If you're going to shun someone, actually do it. Don't talk to them. State your reason once, if you want, and you can give your opinion that they aren't going to make friends here, but that's it. Let them actually feel that loneliness, that lack of interaction.
Many of these people are like children acting out to get the attention of the parent. To them, bad attention is still attention.
No, I don't believe just letting bigotry stand is the answer.
Just "shunning" them only works if they are actually removed by the admins. Which is the best answer, but it doesn't happen often enough. If one enter a community and sees bigotry ignored, a common assumption is that the community tolerates that bigotry, which will cause many people interested in valuable contribution to leave, leaving a higher proportion of bigots.
Every time someone opens their mouths to spout bigoted nonsense, it should be an unpleasant experience for them. If the admin isn't going to take the trash out, the community should make damn sure that they don't abide the trash themselves.
It can be argued if that is best accomplished by meeting the bigot with "civil" pity as you suggest, or outright hostility. I'm not interested in tone policing. But just letting bigotry stand unchallenged isn't the solution.
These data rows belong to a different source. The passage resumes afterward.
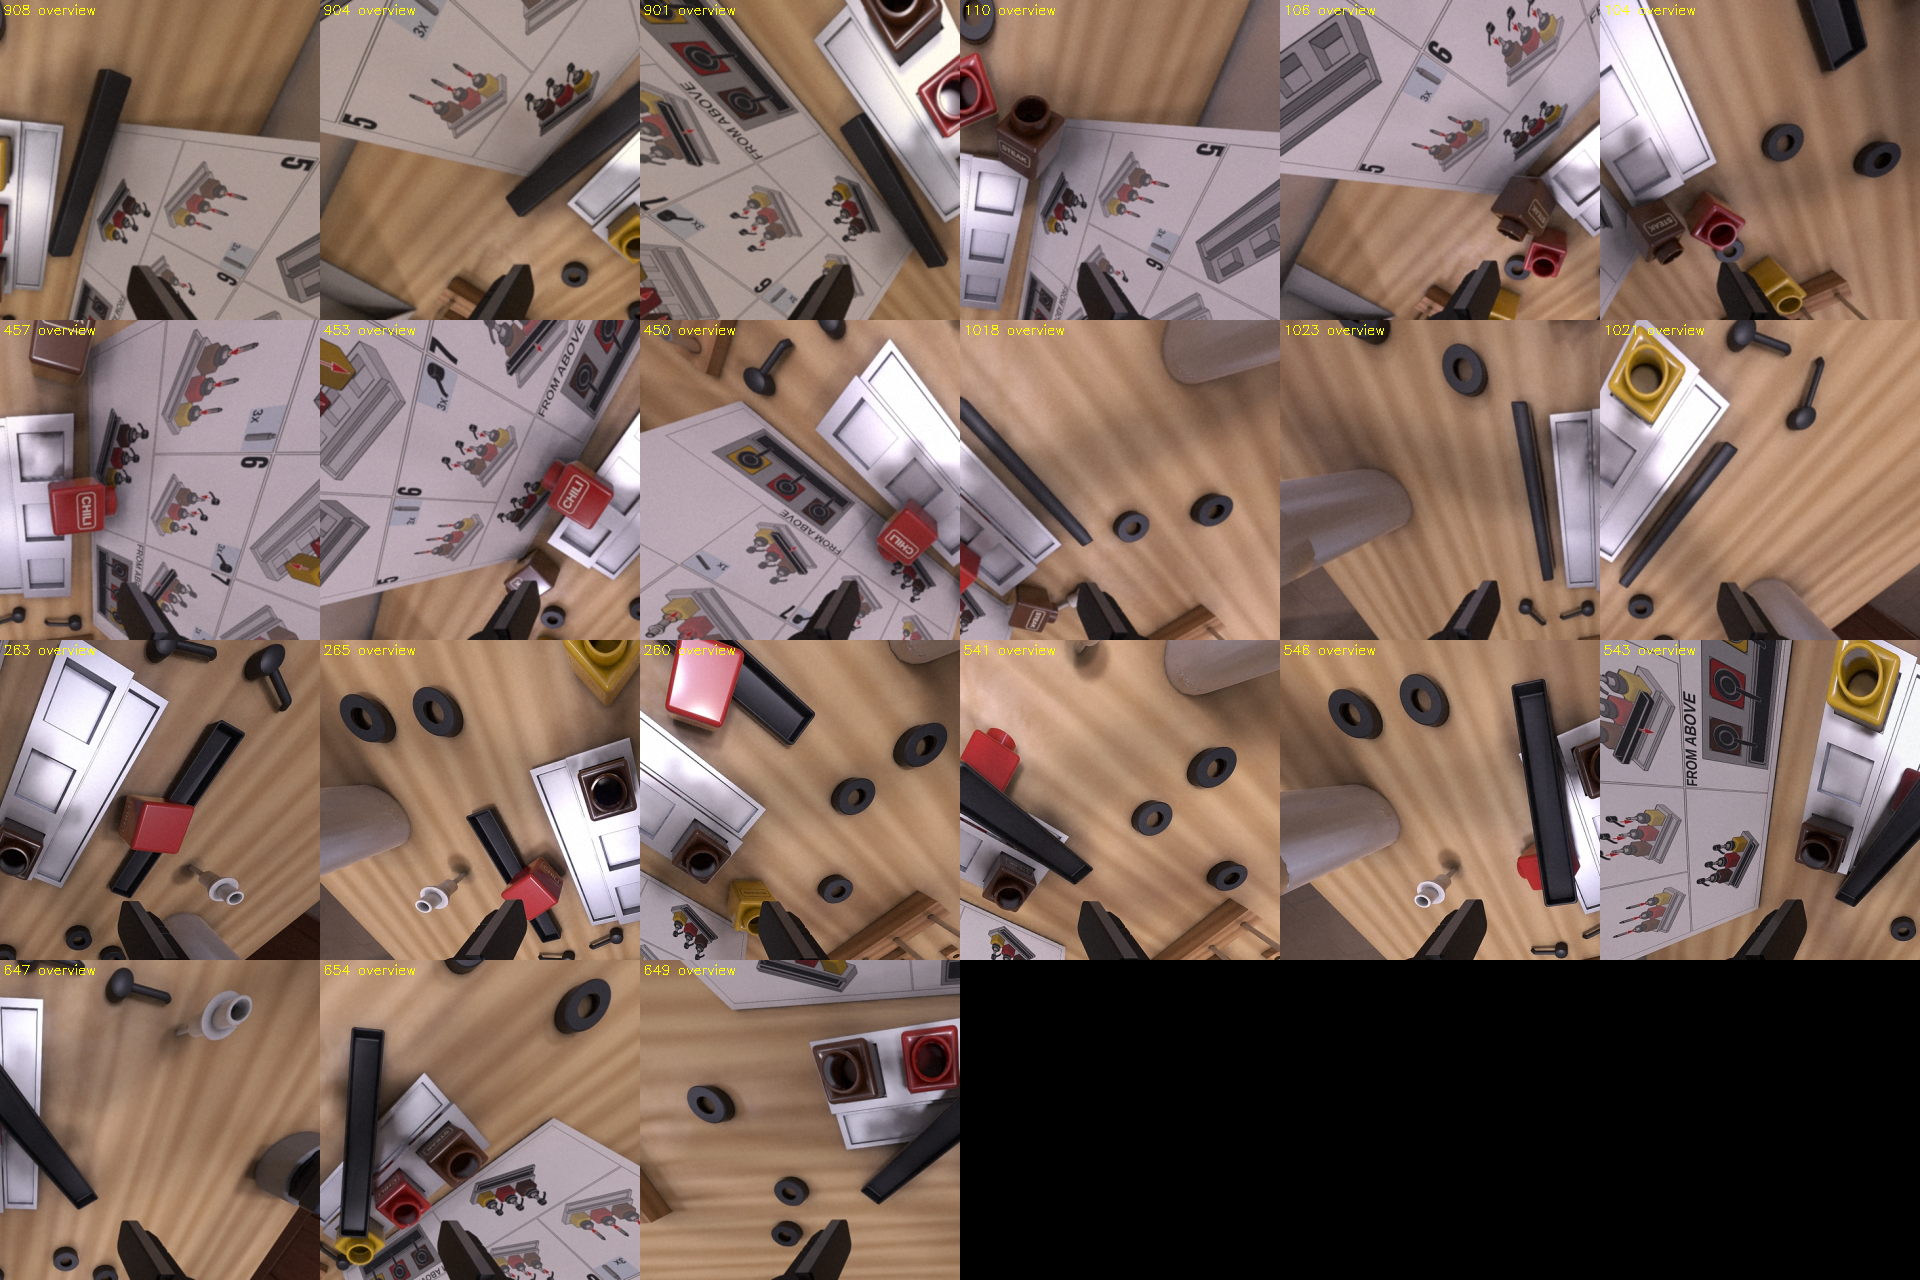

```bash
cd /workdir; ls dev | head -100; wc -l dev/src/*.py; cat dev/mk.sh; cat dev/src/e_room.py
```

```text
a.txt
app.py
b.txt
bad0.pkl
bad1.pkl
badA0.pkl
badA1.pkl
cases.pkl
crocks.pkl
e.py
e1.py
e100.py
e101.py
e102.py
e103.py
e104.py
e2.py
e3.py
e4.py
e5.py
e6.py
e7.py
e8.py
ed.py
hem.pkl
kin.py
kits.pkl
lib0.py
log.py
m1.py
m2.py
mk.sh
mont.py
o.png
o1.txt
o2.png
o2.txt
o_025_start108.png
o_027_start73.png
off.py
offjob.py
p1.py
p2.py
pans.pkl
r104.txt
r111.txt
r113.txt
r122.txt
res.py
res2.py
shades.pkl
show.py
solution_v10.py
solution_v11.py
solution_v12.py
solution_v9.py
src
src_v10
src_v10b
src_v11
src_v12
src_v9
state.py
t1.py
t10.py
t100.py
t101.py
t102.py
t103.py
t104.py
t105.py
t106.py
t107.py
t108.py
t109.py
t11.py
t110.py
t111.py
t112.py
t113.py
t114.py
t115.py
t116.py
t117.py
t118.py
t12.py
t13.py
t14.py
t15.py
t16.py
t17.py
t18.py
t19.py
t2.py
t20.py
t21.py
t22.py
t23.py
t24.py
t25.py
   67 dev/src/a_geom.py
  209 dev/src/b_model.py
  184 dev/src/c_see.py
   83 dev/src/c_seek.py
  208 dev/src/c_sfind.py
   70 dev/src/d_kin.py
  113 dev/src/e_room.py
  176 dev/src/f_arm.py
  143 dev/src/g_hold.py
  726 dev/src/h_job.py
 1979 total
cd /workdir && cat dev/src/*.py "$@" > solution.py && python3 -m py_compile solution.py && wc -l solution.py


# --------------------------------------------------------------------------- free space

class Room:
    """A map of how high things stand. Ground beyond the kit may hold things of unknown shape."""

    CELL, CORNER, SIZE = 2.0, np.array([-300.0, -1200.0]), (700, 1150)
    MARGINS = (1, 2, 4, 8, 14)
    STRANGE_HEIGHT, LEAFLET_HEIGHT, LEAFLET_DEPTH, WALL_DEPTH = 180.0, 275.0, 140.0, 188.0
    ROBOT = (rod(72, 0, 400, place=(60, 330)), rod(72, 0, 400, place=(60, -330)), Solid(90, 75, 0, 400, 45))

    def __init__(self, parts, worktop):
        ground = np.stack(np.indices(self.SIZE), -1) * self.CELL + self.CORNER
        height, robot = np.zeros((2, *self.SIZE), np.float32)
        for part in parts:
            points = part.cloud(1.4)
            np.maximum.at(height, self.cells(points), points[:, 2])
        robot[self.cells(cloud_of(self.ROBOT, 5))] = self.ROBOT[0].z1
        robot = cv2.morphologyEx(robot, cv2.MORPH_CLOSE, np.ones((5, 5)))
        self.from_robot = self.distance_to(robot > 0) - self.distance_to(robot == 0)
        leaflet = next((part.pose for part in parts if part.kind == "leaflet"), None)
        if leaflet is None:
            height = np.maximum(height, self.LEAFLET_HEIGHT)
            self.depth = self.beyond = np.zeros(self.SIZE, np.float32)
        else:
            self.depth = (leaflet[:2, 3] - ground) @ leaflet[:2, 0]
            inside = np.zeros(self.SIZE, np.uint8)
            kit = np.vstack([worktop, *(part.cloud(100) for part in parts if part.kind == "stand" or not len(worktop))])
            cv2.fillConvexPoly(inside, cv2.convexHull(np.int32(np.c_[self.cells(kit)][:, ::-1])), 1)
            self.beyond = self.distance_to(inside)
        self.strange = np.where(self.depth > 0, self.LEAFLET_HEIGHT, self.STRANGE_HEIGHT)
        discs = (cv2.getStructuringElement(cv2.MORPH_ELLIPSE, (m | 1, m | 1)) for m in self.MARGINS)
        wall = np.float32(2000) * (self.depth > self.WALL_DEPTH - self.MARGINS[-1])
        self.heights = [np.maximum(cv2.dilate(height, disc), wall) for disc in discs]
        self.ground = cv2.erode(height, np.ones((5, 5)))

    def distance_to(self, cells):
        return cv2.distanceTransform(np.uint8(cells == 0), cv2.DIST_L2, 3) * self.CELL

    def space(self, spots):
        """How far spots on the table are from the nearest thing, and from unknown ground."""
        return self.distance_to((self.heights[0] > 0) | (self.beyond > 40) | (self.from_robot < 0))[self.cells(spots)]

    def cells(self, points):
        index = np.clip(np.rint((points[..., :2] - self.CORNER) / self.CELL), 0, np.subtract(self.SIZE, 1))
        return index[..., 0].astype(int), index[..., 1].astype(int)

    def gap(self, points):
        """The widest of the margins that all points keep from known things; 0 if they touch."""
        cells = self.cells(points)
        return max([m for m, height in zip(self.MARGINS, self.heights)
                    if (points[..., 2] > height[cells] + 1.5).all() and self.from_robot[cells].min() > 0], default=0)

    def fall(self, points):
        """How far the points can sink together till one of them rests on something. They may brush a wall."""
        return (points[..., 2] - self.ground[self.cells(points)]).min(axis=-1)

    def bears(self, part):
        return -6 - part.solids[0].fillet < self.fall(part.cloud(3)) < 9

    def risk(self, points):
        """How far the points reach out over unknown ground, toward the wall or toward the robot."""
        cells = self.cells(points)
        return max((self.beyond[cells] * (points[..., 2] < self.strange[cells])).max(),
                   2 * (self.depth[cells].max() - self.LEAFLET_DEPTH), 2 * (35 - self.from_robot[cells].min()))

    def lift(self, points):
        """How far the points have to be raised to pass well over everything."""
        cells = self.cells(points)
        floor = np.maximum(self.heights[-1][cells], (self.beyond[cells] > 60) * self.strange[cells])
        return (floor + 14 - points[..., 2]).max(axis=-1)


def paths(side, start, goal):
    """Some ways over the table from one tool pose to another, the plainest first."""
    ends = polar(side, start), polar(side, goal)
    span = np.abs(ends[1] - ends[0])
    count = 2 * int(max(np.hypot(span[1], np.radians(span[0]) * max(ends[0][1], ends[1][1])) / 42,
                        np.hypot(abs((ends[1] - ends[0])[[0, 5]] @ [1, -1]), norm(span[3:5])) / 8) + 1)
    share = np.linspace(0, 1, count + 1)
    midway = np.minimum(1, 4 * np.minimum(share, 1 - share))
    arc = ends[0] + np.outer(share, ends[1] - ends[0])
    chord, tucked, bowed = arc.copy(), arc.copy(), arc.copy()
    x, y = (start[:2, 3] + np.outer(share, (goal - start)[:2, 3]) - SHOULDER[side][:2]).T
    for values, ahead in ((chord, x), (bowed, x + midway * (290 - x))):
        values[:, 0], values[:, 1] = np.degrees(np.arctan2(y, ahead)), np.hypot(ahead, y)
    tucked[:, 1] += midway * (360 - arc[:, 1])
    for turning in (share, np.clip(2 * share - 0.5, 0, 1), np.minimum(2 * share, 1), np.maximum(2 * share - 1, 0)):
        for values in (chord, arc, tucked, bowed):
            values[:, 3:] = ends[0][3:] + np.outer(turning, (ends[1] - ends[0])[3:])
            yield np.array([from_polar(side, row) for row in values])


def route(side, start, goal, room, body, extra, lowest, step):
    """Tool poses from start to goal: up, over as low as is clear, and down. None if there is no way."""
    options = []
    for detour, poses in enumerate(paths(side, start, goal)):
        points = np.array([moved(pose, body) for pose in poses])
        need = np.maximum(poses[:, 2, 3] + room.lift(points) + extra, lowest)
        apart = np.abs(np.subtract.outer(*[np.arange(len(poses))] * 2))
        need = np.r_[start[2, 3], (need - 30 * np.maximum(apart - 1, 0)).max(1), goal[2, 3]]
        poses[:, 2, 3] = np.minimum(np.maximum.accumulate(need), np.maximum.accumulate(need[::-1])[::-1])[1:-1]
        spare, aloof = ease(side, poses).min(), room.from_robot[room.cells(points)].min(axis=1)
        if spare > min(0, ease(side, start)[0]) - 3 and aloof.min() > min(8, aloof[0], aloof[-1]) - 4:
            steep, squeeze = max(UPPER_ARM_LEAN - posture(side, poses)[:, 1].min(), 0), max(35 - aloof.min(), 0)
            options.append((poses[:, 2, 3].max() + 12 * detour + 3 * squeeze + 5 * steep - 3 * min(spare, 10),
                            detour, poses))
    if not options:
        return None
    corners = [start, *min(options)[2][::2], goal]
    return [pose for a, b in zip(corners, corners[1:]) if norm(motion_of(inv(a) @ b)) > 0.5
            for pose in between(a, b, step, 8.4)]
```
The problem is, your actions can only ever really represent yourself. You don't have control of the entire room.
The paradox of tolerance. I'm aware of it.
However, intolerance in this regard isn't getting into shouting matches with the asshole. It means to delegitimise that person's views. To ridicule it. To push it aside as though they were the ramblings of a madman. Or to simply leave downvotes and move on. Make them feel that they can scream their message into the crowd and no one would hear them.
This we both agree on.
What if your negative reaction is what they want? That's how trolls operate. You might think that you're giving them a negative experience, but they love it.
They want me to have a bad time. That's different from people dogpiling a bigot and showing them a bad time.